The association between serious upper gastrointestinal bleeding and incident bisphosphonate use: a population-based nested cohort study
1 Faculty of Health Disciplines, Athabasca University, Athabasca, Alberta, Canada
2 Faculty of Nursing, University of Alberta, Edmonton, Alberta, Canada
3 Department of Medicine, University of Alberta, Edmonton, Alberta, Canada
4 Alberta Centre for Injury Control and Research, School of Public Health, University of Alberta, Edmonton, Alberta T6G 2E1, Canada
BMC Geriatrics 2013, 13:36 doi:10.1186/1471-2318-13-36Published: 20 April 2013
Oral bisphosphonates are commonly used to prevent / treat osteoporosis.
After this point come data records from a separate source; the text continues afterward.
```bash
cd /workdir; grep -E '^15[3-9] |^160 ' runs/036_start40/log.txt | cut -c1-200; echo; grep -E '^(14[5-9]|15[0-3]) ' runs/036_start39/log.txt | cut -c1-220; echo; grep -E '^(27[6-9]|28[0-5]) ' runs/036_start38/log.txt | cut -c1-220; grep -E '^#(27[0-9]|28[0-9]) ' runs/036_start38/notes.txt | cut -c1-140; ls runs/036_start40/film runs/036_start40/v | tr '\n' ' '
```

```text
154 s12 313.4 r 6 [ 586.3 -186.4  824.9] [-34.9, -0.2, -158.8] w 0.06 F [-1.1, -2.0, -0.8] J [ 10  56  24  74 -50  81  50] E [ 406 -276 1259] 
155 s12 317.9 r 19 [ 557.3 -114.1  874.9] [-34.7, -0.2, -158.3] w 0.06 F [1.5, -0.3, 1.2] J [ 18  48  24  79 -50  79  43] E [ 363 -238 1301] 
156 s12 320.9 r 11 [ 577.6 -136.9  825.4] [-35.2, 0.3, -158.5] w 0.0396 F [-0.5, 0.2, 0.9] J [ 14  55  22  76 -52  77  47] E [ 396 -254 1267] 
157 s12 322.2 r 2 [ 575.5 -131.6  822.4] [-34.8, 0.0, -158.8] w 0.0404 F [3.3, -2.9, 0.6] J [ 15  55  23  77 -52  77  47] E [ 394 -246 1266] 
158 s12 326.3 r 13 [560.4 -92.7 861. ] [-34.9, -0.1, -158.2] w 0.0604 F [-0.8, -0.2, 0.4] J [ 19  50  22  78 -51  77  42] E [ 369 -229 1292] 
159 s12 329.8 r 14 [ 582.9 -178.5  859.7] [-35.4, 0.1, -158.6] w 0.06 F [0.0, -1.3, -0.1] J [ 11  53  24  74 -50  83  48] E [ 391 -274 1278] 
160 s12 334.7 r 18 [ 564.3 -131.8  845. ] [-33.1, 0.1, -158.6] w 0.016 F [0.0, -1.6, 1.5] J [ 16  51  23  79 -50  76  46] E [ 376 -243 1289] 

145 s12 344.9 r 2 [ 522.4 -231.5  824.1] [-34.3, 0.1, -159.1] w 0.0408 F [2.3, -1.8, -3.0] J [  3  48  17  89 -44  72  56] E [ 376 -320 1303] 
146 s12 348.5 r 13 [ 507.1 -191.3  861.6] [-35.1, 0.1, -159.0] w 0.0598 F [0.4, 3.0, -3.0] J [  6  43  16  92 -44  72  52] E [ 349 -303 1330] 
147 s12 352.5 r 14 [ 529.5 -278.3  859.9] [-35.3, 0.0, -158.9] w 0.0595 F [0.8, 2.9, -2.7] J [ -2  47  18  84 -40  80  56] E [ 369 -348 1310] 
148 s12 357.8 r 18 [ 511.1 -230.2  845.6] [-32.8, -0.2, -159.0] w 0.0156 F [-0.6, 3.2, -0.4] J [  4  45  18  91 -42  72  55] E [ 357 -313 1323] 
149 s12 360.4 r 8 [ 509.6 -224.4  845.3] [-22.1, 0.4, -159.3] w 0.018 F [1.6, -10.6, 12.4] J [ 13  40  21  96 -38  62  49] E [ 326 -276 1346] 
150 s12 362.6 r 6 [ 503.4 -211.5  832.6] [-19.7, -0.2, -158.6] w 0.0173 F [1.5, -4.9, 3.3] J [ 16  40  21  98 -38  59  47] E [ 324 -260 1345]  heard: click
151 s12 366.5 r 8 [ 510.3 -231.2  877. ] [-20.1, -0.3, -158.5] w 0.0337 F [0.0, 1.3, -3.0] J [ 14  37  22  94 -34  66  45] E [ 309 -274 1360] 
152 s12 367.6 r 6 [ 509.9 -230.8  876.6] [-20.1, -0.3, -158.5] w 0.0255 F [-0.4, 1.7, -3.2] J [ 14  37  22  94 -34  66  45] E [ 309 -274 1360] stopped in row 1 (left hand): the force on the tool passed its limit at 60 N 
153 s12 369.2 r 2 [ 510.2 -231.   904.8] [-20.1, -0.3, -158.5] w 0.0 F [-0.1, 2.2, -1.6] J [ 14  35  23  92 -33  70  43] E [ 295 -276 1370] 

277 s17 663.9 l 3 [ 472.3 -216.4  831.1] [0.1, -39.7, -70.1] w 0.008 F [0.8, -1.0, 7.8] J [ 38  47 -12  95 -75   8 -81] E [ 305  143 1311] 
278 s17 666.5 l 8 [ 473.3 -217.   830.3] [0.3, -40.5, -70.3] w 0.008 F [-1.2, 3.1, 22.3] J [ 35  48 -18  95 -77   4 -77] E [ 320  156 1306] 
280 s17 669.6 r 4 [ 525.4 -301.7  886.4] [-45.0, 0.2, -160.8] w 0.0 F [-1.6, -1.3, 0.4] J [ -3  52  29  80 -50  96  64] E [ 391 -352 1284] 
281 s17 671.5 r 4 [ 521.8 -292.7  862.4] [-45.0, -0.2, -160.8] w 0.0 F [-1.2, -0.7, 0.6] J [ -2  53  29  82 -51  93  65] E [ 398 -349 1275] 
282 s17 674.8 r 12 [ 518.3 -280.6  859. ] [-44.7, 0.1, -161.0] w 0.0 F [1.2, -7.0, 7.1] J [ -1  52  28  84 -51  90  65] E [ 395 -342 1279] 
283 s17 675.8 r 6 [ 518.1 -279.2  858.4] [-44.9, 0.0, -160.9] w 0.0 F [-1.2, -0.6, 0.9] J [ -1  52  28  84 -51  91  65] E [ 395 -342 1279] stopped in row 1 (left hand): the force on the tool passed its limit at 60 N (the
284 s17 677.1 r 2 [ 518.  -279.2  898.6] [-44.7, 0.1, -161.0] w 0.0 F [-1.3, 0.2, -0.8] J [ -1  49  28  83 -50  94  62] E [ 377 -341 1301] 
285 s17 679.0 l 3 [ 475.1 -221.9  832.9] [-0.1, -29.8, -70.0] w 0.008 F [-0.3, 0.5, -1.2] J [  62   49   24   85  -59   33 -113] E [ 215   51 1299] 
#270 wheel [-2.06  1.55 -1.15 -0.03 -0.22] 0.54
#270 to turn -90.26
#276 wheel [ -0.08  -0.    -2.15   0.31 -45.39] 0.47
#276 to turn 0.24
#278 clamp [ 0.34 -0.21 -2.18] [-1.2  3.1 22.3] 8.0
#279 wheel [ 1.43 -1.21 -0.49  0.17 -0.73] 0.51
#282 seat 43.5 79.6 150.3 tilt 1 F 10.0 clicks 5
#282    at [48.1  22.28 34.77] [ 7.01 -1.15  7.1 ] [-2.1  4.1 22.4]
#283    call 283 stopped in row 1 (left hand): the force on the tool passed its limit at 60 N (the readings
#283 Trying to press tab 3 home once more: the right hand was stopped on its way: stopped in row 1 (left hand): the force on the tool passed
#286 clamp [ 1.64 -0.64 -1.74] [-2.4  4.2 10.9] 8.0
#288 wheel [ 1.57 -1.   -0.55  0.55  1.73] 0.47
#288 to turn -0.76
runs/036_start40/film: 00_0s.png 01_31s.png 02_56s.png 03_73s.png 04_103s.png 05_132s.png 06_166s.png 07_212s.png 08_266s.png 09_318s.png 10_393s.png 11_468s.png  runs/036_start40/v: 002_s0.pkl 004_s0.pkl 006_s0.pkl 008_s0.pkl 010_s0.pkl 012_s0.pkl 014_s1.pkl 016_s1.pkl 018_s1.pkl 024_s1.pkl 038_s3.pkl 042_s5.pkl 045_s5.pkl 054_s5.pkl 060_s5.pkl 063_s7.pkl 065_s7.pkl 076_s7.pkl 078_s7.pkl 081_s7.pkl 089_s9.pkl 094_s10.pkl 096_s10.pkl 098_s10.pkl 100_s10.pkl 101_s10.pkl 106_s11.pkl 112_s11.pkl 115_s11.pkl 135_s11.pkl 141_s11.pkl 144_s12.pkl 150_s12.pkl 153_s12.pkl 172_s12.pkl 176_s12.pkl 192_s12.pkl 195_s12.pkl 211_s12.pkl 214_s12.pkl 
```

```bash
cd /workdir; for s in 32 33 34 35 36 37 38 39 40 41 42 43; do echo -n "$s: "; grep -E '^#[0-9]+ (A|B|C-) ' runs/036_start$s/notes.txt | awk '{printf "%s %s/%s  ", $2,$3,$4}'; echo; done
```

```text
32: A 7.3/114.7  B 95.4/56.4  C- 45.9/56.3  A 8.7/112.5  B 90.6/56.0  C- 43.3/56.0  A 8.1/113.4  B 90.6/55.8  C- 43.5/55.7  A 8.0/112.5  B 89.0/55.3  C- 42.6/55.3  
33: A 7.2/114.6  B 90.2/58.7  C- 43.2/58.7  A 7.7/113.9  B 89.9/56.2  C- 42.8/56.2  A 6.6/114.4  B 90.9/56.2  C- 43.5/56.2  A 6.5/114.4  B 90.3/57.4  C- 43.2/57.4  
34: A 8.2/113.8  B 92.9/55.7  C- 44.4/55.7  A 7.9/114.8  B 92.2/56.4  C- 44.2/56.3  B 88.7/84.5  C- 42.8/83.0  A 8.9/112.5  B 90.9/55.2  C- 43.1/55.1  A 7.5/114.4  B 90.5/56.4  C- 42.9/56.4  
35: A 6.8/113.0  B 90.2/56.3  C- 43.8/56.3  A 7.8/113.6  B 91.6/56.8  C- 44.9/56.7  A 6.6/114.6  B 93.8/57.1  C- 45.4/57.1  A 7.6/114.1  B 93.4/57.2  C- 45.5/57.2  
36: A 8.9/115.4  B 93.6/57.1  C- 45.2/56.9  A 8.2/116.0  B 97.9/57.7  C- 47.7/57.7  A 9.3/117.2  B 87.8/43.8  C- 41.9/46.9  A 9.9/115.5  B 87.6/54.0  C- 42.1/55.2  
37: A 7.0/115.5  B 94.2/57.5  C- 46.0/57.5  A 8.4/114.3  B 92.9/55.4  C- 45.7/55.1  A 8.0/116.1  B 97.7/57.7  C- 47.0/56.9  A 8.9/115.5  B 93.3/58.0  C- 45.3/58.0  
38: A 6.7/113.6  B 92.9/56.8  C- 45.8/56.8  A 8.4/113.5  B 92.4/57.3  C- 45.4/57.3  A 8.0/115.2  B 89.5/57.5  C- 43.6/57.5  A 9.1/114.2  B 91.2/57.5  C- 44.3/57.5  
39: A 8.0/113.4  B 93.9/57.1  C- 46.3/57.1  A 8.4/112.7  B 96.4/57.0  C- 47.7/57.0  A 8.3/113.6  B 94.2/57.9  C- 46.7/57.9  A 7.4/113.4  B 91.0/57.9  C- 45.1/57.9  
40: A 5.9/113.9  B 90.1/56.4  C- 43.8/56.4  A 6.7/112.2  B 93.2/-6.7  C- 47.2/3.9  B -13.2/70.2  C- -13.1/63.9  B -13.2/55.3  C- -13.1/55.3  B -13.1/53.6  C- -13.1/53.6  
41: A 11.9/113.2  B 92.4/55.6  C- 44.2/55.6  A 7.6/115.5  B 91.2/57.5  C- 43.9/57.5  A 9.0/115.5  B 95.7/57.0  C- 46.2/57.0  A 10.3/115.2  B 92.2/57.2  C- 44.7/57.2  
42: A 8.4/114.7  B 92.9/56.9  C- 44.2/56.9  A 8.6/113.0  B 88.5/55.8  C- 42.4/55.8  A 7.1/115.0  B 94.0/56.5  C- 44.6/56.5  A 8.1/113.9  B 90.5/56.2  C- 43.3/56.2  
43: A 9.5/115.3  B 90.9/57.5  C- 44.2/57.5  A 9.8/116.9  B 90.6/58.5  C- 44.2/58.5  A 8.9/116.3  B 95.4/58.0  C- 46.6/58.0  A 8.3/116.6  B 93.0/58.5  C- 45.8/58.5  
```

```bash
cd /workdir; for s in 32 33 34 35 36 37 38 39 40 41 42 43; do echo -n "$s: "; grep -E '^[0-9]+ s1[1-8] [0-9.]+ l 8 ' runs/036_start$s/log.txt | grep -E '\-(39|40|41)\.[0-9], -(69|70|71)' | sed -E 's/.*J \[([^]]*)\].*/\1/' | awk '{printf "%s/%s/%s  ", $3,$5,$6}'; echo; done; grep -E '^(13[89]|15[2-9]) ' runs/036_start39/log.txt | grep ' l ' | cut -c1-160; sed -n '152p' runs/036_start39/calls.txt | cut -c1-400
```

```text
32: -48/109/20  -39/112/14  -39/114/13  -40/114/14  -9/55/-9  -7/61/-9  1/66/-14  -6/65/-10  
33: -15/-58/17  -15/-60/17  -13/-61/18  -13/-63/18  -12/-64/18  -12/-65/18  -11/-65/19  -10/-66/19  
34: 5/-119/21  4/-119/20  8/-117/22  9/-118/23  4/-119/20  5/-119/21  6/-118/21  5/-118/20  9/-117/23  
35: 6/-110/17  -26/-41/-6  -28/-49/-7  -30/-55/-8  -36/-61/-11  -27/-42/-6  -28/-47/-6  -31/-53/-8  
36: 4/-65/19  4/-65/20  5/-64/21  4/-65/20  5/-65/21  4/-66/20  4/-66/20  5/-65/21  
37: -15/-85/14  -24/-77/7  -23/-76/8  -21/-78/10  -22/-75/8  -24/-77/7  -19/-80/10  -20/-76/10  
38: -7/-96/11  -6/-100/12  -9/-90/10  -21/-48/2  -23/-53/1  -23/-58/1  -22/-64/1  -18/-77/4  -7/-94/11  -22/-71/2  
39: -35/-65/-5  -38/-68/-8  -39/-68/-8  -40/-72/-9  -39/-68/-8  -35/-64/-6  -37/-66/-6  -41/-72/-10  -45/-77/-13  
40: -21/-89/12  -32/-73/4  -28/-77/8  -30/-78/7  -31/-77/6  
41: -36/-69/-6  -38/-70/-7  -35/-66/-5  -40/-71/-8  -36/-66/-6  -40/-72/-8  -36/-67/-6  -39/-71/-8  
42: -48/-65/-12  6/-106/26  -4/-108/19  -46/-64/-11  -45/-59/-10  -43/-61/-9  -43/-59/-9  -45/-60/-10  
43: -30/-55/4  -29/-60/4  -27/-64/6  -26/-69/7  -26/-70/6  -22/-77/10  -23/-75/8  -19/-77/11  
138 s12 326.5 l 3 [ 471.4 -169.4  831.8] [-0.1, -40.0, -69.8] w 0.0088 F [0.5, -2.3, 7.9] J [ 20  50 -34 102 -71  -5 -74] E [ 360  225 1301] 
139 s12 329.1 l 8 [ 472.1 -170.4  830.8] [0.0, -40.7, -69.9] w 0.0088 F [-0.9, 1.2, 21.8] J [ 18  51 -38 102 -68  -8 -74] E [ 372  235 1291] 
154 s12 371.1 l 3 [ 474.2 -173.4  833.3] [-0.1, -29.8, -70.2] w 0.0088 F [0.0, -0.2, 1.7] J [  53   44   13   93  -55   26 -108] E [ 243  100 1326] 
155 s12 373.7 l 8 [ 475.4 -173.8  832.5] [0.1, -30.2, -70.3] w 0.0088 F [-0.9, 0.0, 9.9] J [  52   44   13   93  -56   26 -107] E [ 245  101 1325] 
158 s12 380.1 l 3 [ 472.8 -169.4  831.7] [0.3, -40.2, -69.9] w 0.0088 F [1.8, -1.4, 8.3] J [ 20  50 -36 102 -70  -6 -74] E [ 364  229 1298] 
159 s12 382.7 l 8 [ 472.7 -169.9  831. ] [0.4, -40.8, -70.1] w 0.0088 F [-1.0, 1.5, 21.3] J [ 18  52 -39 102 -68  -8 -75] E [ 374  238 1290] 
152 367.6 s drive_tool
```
However, bisphosphonate treatment is not without risk and serious adverse effects, including upper gastrointestinal bleeding (UGIB) have been described. We sought to determine if new users of bisphosphonate drugs were more likely to suffer a serious UGIB within 120 days of drug initiation.
This was a population-based nested cohort study utilizing administrative healthcare data in British Columbia, Canada. Community based individuals ≥ 65 years with a new prescription for a bisphosphonate between 1991 and 2007 were included. A multivariate logistic regression model was used to examine the relationship between older age and the development of a serious UGIB within 120 days of new exposure to oral bisphosphonate drugs.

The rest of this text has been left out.